These cakes have a fine texture crumb and practically melt in your mouth.
Pound cakes are one of my favorite types of cake for how well they keep and how great they taste without the need to frost. My Best Coconut Pound Cake is a fine-grained pound cake that you can make in a 10-inch tube-pan or in loaf pans. I like to bake this cake in three small loaf pans so to avoid temptation. This way I can freeze two loaves for later and resist eating too much at one time.
I do hope that you will try this recipe for my Best Coconut Pound Cake because it is sinfully good plain without need of a glaze and keeps well!

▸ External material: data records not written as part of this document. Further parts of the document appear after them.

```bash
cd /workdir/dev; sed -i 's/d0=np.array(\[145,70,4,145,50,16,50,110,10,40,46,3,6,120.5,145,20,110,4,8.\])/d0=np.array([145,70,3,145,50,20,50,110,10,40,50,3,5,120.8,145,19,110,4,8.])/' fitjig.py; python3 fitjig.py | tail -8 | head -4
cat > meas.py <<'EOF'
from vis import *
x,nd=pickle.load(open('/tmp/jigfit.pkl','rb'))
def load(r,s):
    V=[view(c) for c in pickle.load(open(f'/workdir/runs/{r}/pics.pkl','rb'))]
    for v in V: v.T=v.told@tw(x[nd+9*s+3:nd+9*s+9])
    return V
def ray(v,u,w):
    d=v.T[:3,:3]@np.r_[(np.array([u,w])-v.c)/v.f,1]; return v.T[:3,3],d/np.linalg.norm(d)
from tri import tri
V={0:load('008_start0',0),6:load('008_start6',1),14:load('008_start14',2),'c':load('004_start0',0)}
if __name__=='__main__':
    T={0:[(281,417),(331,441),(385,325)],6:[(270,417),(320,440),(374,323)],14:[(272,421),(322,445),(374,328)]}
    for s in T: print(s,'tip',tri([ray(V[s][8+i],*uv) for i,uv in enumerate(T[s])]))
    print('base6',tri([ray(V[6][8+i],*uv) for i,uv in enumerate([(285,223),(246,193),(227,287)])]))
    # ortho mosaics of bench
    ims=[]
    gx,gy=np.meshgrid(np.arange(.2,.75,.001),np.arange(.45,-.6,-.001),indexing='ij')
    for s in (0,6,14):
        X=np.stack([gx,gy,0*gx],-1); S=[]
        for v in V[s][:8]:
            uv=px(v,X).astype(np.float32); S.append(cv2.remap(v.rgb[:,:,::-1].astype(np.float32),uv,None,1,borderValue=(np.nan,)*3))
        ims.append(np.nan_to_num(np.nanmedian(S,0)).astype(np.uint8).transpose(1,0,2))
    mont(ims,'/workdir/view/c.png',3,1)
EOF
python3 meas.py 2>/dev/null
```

You might also want to try my Pomegranate Pound Cake recipe, which is healthier as well as extremely delicious treat.
My Best Coconut Pound Cake
1/4 cup of margarine
1/2 cup of Virgin Coconut Oil
2 cups of sugar
3 cups of all-purpose flour
1/2 teaspoon of salt
1/2 teaspoon of baking soda
1 cup of buttermilk or sour milk
1 teaspoon of coconut extract or vanilla extract
1 tablespoon of Coconut Cream Concentrate
Cream margarine, virgin coconut oil, and sugar in a large mixing bowl.
Add eggs one at a time.
Sift flour, salt, and soda into a separate mixing bowl.
Add slowly to creamed mixture alternating with buttermilk or the sour milk. Add your coconut or vanilla extract last.
Pour into three well greased small loaf pans or one greased 10-inch tube pan and bake at 350 degrees for one hour or until a toothpick inserted comes out clean.